Но что мог он ей рассказать! Как еще на полдороге, где-то под Сухиничами, в чистом поле поливали их "мессера" разрывными, и командиры первыми кинулись врассыпную, а за ними следом хлынуло никем не управляемое и необученное воинство первого призыва? Или о том, как изо всех не потерял головы только один ее муж и скомандовал рассыпаться, стягиваясь постепенно к ближнему лесу? Или еще о том, как тот, уходя последним, все осматривался, чтобы никто не отстал, и как сбрил его в последнем своем заходе "мессер" уже на самой опушке?
Федор и схоронил его сам с сычевскими корешами, и вроде бы даже могилу запомнил, но столько всякого куролесило потом по Смоленщине да и его самого пометало, поломало в этой четырехлетней передряге, что и думать было нечего разыскать ее - эту скорую могилу.
Нет, Федор не смог бы, не посмел бы ей о том рассказать. Вместо этого он только молвил:
- Из таких хлопотных люди вырастают, Федось Савельна. - И сразу же заспешил, заторопился, боясь, что все-таки не выдержит, проговорится ненароком. - Двину-ка я, Федось Савельна, а то неровен час без меня уедут.
Та что-то поняла, что-то почувствовала: погасла вся, опала, и из блеклых глаз ее медленно изошел последний свет:
- Жалко, конечно... И чаю толком не попили... Но уж раз такое дело... Дорога дальняя...
Поднимаясь, он не выдержал, сунул в зазор стула свернутую вчетверо сотенную, а встав, придвинул его вплотную к столу:
- Прощевайте, Федось Савельна, не поминайте лихом.

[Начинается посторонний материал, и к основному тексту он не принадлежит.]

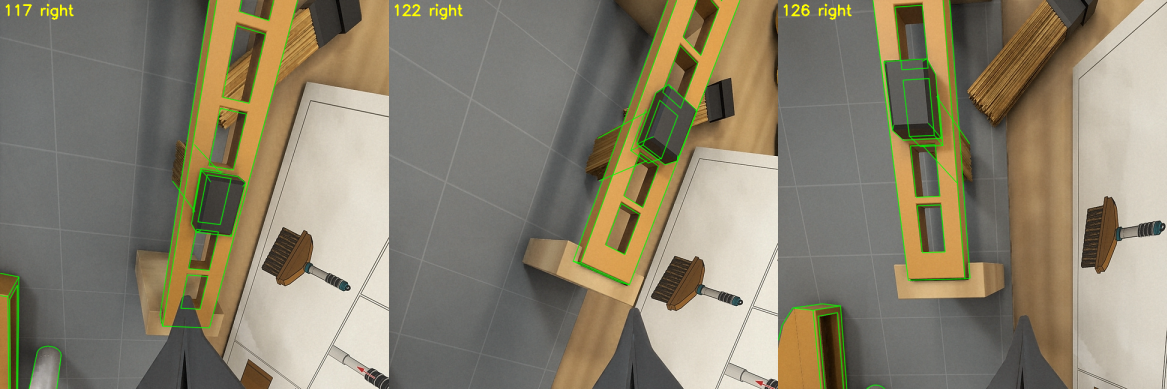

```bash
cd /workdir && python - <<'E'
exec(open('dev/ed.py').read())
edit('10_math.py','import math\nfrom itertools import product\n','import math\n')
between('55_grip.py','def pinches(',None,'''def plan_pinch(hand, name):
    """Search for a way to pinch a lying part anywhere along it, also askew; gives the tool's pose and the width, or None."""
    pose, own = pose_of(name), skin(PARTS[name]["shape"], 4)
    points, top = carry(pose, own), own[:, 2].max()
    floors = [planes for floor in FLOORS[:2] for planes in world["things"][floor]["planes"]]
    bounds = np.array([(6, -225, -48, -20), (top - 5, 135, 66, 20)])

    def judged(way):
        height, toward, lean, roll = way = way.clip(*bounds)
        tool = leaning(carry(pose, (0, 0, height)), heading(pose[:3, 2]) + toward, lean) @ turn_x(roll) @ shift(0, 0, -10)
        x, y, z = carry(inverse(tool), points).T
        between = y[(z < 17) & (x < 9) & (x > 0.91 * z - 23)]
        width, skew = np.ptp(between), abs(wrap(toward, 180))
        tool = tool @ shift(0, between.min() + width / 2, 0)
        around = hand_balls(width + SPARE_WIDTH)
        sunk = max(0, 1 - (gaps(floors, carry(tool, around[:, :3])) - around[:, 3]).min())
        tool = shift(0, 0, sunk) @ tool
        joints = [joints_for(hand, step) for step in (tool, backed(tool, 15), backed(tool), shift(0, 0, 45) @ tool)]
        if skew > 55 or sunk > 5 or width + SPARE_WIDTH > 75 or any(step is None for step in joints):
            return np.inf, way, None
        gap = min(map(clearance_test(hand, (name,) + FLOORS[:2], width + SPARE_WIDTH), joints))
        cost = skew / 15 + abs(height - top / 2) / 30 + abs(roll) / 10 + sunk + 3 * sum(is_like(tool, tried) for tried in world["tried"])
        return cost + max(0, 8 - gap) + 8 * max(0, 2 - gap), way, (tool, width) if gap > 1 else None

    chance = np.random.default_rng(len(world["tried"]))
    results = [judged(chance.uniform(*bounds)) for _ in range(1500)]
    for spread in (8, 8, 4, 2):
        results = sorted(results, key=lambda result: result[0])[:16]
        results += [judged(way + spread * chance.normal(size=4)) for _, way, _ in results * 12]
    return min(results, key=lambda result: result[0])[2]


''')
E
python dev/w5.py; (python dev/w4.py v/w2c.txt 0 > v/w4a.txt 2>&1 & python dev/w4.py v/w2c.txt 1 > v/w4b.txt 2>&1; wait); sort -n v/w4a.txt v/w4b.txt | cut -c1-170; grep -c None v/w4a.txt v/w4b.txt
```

Она ответила почти беззвучно:
- Что вы, что вы!..
С этим он и вышел. Москва ослепительно растекалась в капели и солнце. Прыгающими нотными значками воробьи выклевывали свою нехитрую музыку из спутанной сетки оживающих тополей. Кошки коварно жмурились на свету, в предвкушении легкой добычи. Ребятишки самозабвенно гомонили на тротуарах, кто в "классики", кто - в "расшибалку". Мир плыл в солнечном дыму все так же к своим неведомым берегам. Жизнь продолжалась.
Легкая горечь от встречи с Федосьей Самсоновой еще саднила в Федоре, но в свои двадцать пять он видел столько смертей, да и сам не раз был от нее на такой паутинный волосок, что давняя гибель Алексея Михайловича, которого с тех пор душевно уважал, не могла все же пересилить в нем острого чувства сопричастности со всем, что сейчас буйствовало вокруг него.
Федор шагал, не разбирая луж, с веселой легкостью в своем упругом двадцатипятилетнем теле, радостно уверенный в том, что жить ему отпущено еще долго, что ждет его дальняя и сулящая новизну дорога и что, наконец, он найдет свое в ней место, а затем все же вернется в Сычевку и не с пустыми руками: "Не дрейфь, Федя: или грудь в крестах, или голова в кустах, мы тоже на этом свете не крайние!"
5
Тихон Самохин был мужик, как о нем говорили в деревне, "нёрваный", а попросту - самодур. По самодурству своему и глаз-то повредил: не уступил однажды дороги соседскому бугаю. Жену он держал в страхе Божьем, и даже мать его, старуха тоже с норовом, побаивалась своенравного сынка. Одна у Тихона имелась слабость - сын. То ли оттого, что детей у них больше не было, то ли по всегда присущей жестоким людям умильности, но Федору, еще сызмальства, он прощал все и не только прощал, а даже поощрял все его наклонности и капризы. И бывают же чудеса: не случилось с малым того, что случается в таких расставках с другими - не опаскудился он в баловстве, не оседлал семейства, вырос любимцем деревни, парнем безотказным и покладистым.
Поэтому теперь, когда Федор показался на пороге теплушки, старик, хмуро подбивавший бабкин валенок бросовой резиной, сразу же осклабился в его сторону:
- Погодка-то нонче, а, Федя, перьвый сорт? - И заговорщицки подмигнул сыну своим единственным глазом. - Гуляешь все, кровя играют?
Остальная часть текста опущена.